Capital lease vs. Operating lease
There are two important concepts in a sale leaseback that need to be understood. This impacts the arrangement and is something that both parties need to decide to entering into the arrangement.
The capital lease is recorded on the balance sheet of the business. It is treated as an asset. A capital lease would result in the transfer of ownership of the asset. The business would get back their asset either on completion of the term or through a buyback. The lease is considered debt financing and interests are expenses reflected in the income statement. Depreciation can be claimed, which can help in getting tax benefits.
An operating lease does not involve the transfer of ownership. The lease payment that is made every month is treated as an operating expense. This amount is shown as an expense in the income statement. It is not reflected in the balance sheet and depreciation cannot be claimed. The lease payment would be tax-deductible.
How to choose a sale leaseback lender?
A business that needs financing can choose a sale leaseback lender by keeping the following in mind:
- Look for a lender who has entered into such arrangements before with companies similar to yours.

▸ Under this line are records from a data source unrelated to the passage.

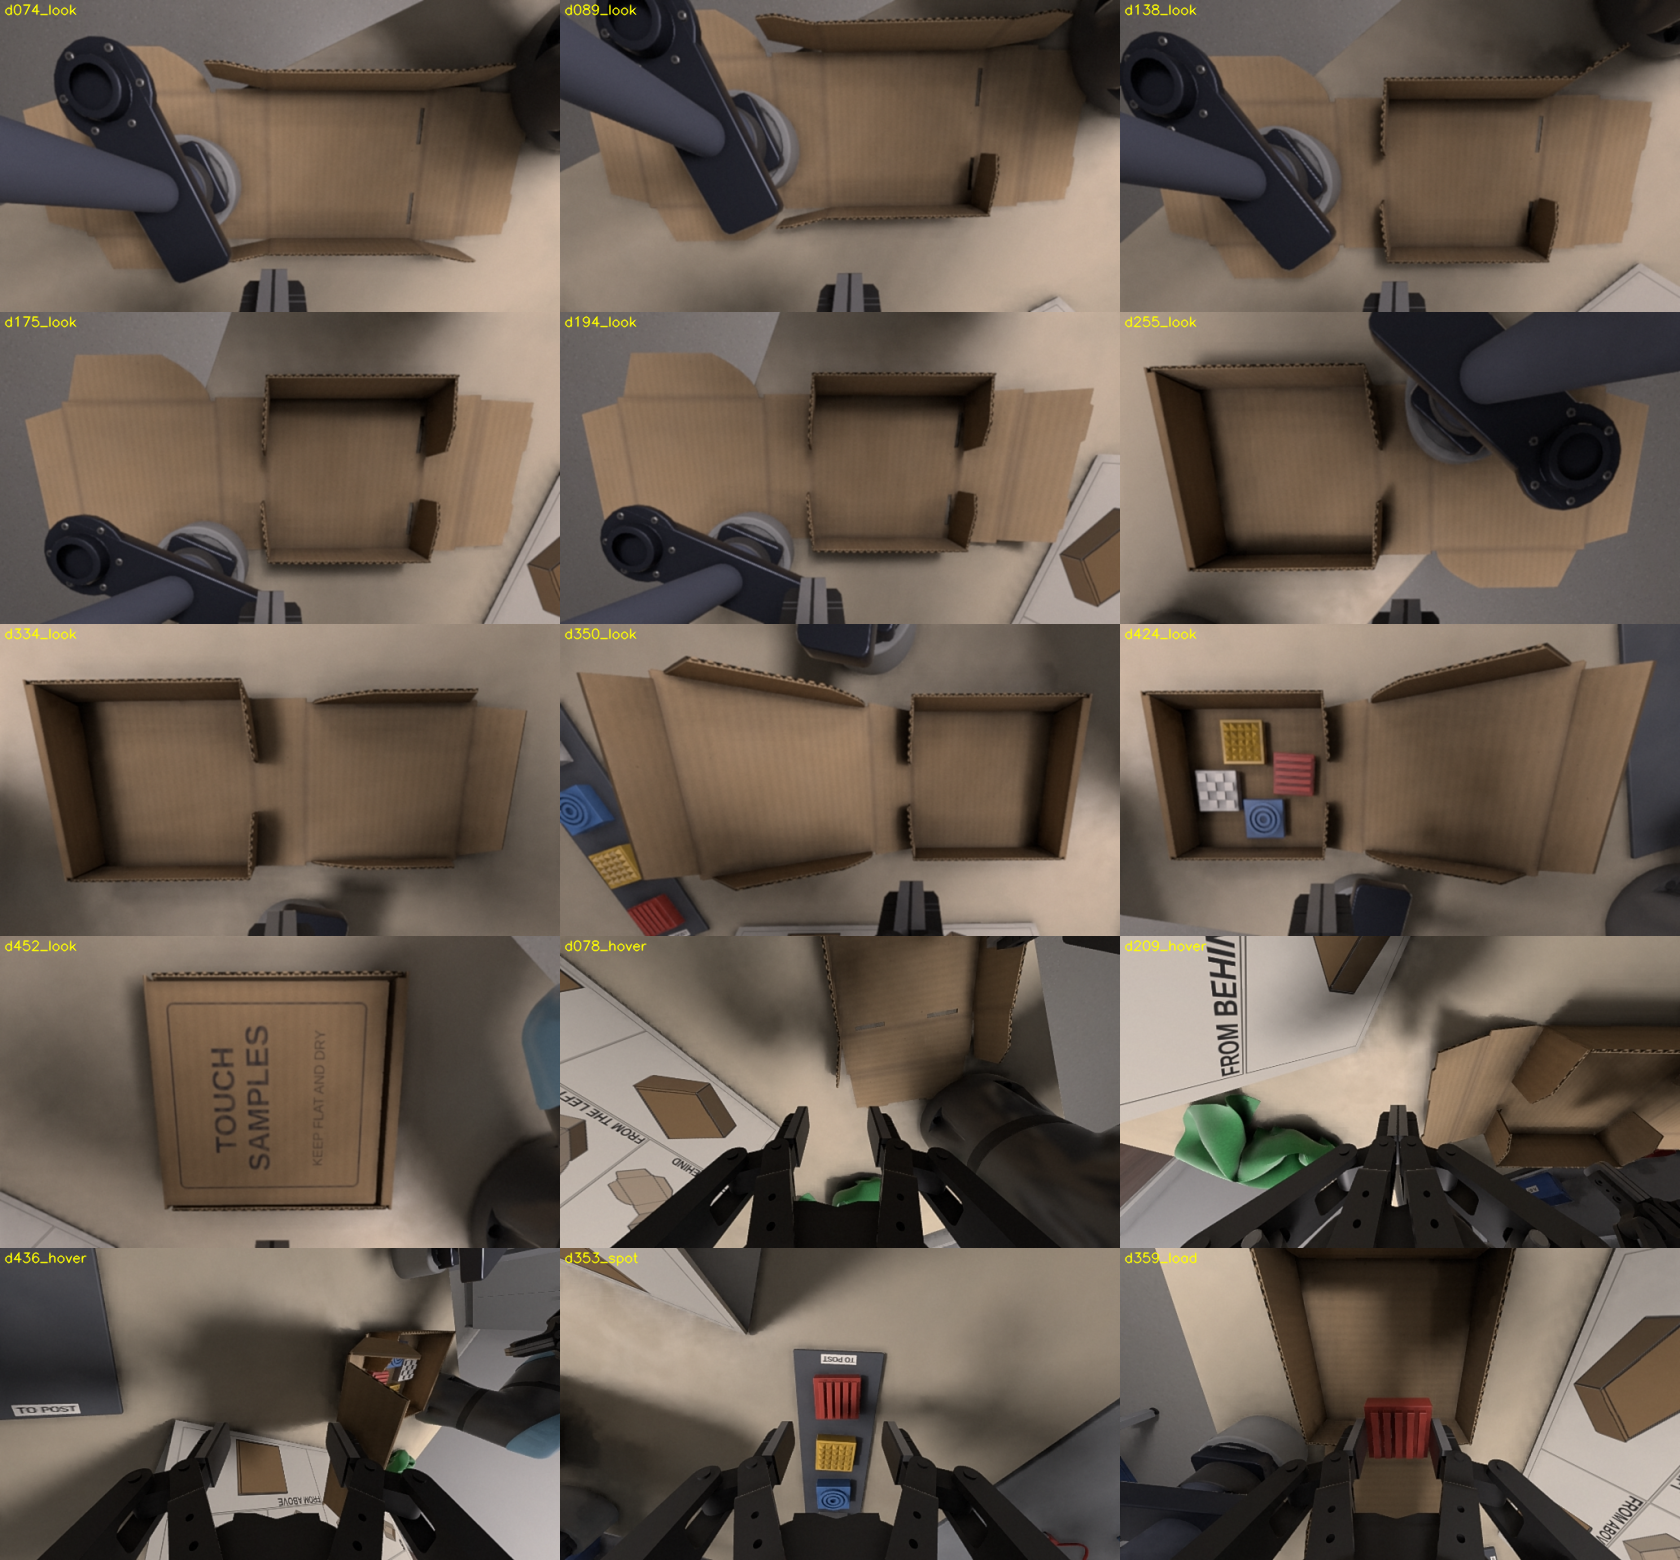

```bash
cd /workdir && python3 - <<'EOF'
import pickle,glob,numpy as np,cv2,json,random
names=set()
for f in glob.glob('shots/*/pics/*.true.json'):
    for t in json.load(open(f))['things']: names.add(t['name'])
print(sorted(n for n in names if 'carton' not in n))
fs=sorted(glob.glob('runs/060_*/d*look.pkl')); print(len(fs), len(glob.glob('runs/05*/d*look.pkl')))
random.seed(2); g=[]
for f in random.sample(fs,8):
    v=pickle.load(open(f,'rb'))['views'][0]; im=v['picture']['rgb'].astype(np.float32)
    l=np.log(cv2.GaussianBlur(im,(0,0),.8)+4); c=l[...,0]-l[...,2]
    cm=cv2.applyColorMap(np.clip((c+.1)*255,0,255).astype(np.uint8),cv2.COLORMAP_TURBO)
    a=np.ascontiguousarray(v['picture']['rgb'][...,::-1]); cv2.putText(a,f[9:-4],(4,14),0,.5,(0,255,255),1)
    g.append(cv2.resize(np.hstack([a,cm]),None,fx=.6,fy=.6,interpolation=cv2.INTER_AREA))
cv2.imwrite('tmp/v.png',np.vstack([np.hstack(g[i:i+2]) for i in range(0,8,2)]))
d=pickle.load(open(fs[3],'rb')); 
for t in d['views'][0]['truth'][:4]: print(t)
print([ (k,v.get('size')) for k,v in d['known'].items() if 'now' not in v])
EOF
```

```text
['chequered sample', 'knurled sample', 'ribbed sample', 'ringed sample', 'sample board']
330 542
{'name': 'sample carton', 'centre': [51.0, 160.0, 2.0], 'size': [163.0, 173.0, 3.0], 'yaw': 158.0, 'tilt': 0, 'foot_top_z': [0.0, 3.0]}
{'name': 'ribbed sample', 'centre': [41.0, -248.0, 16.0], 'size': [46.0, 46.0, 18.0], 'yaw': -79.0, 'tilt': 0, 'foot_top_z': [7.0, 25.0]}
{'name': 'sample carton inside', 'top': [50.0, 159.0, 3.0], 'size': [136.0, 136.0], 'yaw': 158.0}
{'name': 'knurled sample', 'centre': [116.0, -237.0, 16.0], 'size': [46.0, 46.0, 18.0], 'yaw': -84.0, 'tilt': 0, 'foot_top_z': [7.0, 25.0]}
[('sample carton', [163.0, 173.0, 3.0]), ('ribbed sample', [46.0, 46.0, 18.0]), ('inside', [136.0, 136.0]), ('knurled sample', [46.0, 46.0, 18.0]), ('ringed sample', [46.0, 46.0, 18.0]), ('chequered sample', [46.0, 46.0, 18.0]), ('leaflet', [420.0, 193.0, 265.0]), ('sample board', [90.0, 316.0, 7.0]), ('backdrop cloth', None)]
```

- Talk to businesses that have executed sale leaseback with the lender to find out if they are satisfied with the arrangement. The business needs to understand if there have been any problems in the execution of the arrangement and how the problems were addressed.
- Evaluate different lenders based on the terms and conditions of the agreement. The business needs to look for a lender who charges a lower lease payment. The lease term or duration should be for a long period.
- Overall, the terms of the lease must be better than that of a conventional loan.
- Ideally, the best lender would be your bank or financial agency with whom you already have an existing relationship.